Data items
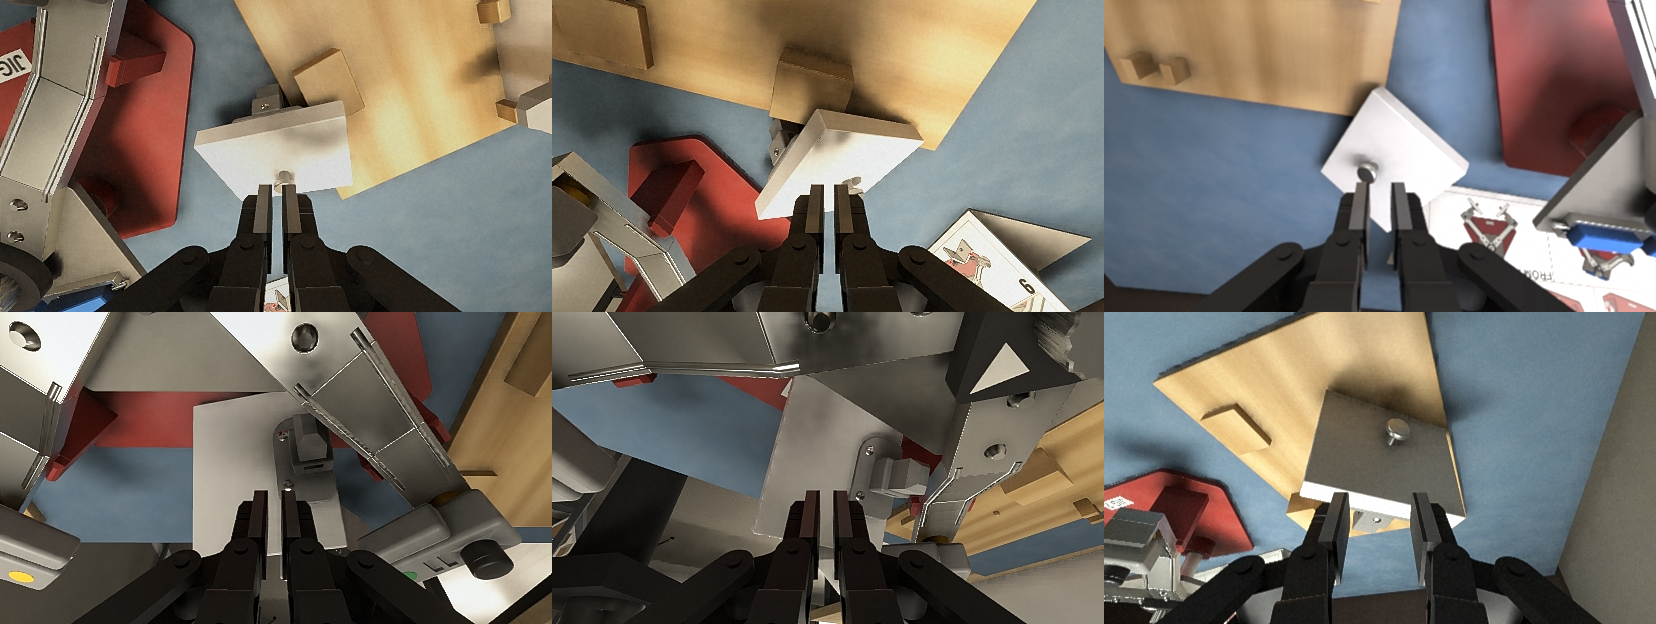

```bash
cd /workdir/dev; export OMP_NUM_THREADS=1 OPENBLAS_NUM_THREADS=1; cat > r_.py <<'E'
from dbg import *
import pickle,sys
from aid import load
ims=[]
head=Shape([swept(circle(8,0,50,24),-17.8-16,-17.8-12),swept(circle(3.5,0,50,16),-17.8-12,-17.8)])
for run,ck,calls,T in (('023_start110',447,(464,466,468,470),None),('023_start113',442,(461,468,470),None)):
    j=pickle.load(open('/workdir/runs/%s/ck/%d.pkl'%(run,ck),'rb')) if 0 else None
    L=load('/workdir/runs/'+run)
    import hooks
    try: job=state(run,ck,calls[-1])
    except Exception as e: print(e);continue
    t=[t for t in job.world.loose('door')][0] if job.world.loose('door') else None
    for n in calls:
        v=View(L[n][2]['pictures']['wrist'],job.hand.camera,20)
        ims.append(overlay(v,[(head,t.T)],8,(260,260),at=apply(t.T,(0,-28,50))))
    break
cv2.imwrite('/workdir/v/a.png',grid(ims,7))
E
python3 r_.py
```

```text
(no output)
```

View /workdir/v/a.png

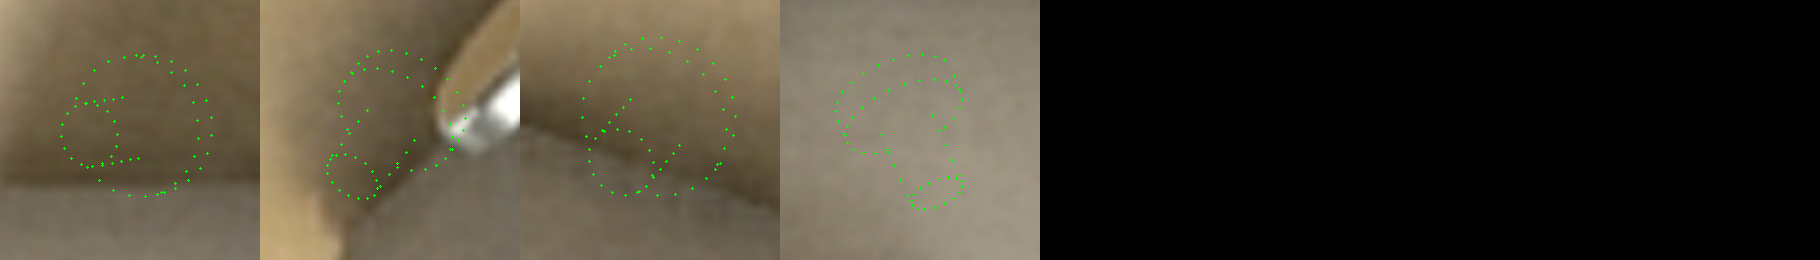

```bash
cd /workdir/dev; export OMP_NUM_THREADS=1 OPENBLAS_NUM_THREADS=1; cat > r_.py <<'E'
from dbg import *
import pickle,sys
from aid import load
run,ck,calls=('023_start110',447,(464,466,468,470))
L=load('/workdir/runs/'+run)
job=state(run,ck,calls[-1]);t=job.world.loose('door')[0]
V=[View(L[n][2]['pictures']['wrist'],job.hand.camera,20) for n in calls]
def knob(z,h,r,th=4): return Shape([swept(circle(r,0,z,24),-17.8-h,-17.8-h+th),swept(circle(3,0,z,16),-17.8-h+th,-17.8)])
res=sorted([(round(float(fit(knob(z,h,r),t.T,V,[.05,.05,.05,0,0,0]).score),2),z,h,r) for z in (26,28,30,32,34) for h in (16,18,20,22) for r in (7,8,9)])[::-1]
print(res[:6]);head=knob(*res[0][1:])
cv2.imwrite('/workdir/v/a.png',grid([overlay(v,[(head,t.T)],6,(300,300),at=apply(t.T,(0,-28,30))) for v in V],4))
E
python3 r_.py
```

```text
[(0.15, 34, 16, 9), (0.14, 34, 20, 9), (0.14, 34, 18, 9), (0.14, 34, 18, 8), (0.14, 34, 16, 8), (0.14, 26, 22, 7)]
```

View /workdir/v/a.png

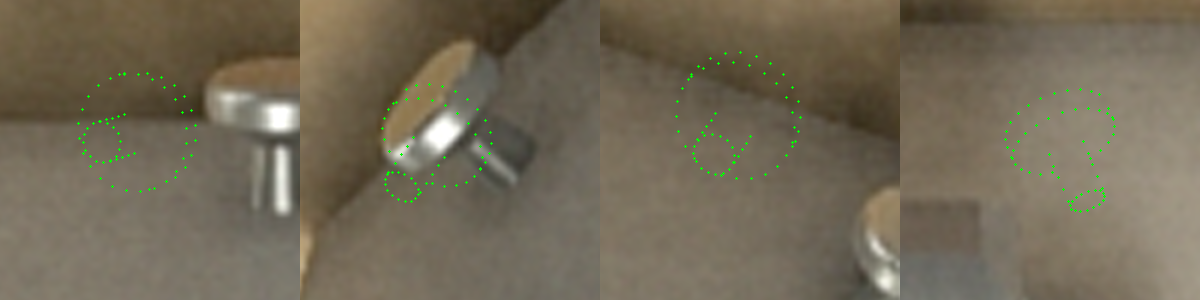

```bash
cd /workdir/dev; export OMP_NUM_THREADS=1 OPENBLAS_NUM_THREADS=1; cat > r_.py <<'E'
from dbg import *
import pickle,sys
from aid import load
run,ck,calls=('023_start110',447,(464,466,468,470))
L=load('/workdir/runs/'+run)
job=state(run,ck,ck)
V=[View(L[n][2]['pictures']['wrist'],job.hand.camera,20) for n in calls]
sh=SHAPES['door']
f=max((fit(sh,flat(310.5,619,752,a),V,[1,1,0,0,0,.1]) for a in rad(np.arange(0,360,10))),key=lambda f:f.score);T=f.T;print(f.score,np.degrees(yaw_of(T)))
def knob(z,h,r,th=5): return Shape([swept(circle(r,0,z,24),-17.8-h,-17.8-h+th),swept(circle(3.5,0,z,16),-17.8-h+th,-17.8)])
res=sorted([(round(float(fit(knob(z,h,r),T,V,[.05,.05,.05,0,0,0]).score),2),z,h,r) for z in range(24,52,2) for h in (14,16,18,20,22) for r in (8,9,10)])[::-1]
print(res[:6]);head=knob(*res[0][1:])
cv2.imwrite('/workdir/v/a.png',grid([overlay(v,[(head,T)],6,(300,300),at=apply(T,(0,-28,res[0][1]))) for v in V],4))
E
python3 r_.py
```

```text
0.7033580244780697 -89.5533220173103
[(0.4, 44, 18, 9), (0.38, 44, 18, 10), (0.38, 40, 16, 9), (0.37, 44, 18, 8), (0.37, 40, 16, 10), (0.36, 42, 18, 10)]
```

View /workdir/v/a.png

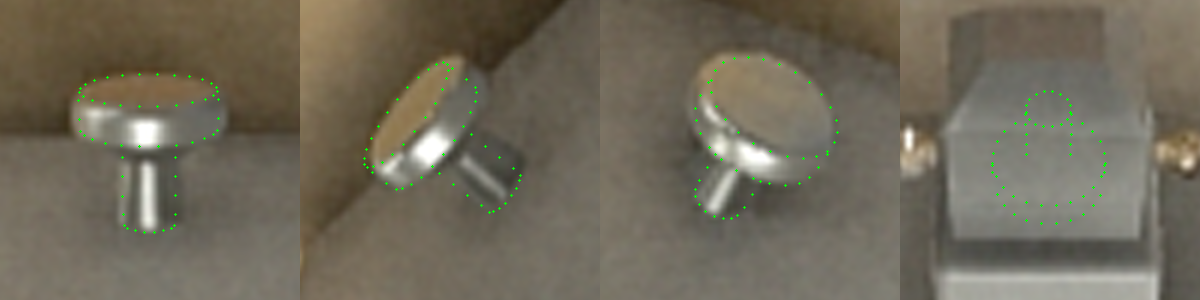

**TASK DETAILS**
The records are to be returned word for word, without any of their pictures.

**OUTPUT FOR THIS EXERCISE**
```bash
cd /workdir/dev; export OMP_NUM_THREADS=1 OPENBLAS_NUM_THREADS=1; cat > r_.py <<'E'
from dbg import *
import pickle,sys
from aid import load
ims=[]
head=Shape([swept(circle(8,0,50,24),-17.8-16,-17.8-12),swept(circle(3.5,0,50,16),-17.8-12,-17.8)])
for run,ck,calls,T in (('023_start110',447,(464,466,468,470),None),('023_start113',442,(461,468,470),None)):
    j=pickle.load(open('/workdir/runs/%s/ck/%d.pkl'%(run,ck),'rb')) if 0 else None
    L=load('/workdir/runs/'+run)
    import hooks
    try: job=state(run,ck,calls[-1])
    except Exception as e: print(e);continue
    t=[t for t in job.world.loose('door')][0] if job.world.loose('door') else None
    for n in calls:
        v=View(L[n][2]['pictures']['wrist'],job.hand.camera,20)
        ims.append(overlay(v,[(head,t.T)],8,(260,260),at=apply(t.T,(0,-28,50))))
    break
cv2.imwrite('/workdir/v/a.png',grid(ims,7))
E
python3 r_.py
```

```text
(no output)
```

View /workdir/v/a.png


```bash
cd /workdir/dev; export OMP_NUM_THREADS=1 OPENBLAS_NUM_THREADS=1; cat > r_.py <<'E'
from dbg import *
import pickle,sys
from aid import load
run,ck,calls=('023_start110',447,(464,466,468,470))
L=load('/workdir/runs/'+run)
job=state(run,ck,calls[-1]);t=job.world.loose('door')[0]
V=[View(L[n][2]['pictures']['wrist'],job.hand.camera,20) for n in calls]
def knob(z,h,r,th=4): return Shape([swept(circle(r,0,z,24),-17.8-h,-17.8-h+th),swept(circle(3,0,z,16),-17.8-h+th,-17.8)])
res=sorted([(round(float(fit(knob(z,h,r),t.T,V,[.05,.05,.05,0,0,0]).score),2),z,h,r) for z in (26,28,30,32,34) for h in (16,18,20,22) for r in (7,8,9)])[::-1]
print(res[:6]);head=knob(*res[0][1:])
cv2.imwrite('/workdir/v/a.png',grid([overlay(v,[(head,t.T)],6,(300,300),at=apply(t.T,(0,-28,30))) for v in V],4))
E
python3 r_.py
```

```text
[(0.15, 34, 16, 9), (0.14, 34, 20, 9), (0.14, 34, 18, 9), (0.14, 34, 18, 8), (0.14, 34, 16, 8), (0.14, 26, 22, 7)]
```

View /workdir/v/a.png


```bash
cd /workdir/dev; export OMP_NUM_THREADS=1 OPENBLAS_NUM_THREADS=1; cat > r_.py <<'E'
from dbg import *
import pickle,sys
from aid import load
run,ck,calls=('023_start110',447,(464,466,468,470))
L=load('/workdir/runs/'+run)
job=state(run,ck,ck)
V=[View(L[n][2]['pictures']['wrist'],job.hand.camera,20) for n in calls]
sh=SHAPES['door']
f=max((fit(sh,flat(310.5,619,752,a),V,[1,1,0,0,0,.1]) for a in rad(np.arange(0,360,10))),key=lambda f:f.score);T=f.T;print(f.score,np.degrees(yaw_of(T)))
def knob(z,h,r,th=5): return Shape([swept(circle(r,0,z,24),-17.8-h,-17.8-h+th),swept(circle(3.5,0,z,16),-17.8-h+th,-17.8)])
res=sorted([(round(float(fit(knob(z,h,r),T,V,[.05,.05,.05,0,0,0]).score),2),z,h,r) for z in range(24,52,2) for h in (14,16,18,20,22) for r in (8,9,10)])[::-1]
print(res[:6]);head=knob(*res[0][1:])
cv2.imwrite('/workdir/v/a.png',grid([overlay(v,[(head,T)],6,(300,300),at=apply(T,(0,-28,res[0][1]))) for v in V],4))
E
python3 r_.py
```

```text
0.7033580244780697 -89.5533220173103
[(0.4, 44, 18, 9), (0.38, 44, 18, 10), (0.38, 40, 16, 9), (0.37, 44, 18, 8), (0.37, 40, 16, 10), (0.36, 42, 18, 10)]
```

View /workdir/v/a.png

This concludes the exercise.